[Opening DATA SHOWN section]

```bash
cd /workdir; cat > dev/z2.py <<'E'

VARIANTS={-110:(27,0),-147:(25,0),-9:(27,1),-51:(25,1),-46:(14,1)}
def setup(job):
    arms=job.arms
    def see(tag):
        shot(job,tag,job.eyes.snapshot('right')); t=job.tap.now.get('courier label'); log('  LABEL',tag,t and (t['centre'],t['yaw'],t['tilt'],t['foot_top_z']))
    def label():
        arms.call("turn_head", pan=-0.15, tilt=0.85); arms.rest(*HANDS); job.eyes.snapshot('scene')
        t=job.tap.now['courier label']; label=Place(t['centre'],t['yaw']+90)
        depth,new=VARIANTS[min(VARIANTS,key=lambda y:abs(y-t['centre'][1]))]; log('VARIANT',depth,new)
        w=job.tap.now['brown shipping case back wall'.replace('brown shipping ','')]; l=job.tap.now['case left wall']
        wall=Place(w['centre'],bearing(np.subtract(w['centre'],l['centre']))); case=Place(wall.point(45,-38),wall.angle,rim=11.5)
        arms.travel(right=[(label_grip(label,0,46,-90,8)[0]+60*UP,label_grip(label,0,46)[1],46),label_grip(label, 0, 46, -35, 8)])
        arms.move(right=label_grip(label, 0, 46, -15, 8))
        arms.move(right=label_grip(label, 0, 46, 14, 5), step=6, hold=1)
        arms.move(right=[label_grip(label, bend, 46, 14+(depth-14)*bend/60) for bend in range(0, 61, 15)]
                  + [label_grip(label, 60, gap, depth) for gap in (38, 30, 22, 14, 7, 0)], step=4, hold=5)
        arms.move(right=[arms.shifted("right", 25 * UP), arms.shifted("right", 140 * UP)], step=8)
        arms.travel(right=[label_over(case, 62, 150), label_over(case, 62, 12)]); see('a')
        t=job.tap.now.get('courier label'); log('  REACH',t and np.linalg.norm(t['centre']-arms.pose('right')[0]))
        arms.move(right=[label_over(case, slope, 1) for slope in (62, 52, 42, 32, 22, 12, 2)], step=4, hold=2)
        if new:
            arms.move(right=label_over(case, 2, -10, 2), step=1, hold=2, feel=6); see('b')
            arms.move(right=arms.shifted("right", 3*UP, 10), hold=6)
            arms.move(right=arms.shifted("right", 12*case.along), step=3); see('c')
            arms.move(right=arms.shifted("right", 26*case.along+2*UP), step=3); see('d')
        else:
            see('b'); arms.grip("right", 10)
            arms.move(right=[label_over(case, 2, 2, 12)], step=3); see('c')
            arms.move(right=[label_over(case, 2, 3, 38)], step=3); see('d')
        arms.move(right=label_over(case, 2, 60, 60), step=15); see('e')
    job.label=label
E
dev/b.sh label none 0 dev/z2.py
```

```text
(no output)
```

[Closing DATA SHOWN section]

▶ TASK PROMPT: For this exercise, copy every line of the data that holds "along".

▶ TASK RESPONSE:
            arms.move(right=arms.shifted("right", 12*case.along), step=3); see('c')
            arms.move(right=arms.shifted("right", 26*case.along+2*UP), step=3); see('d')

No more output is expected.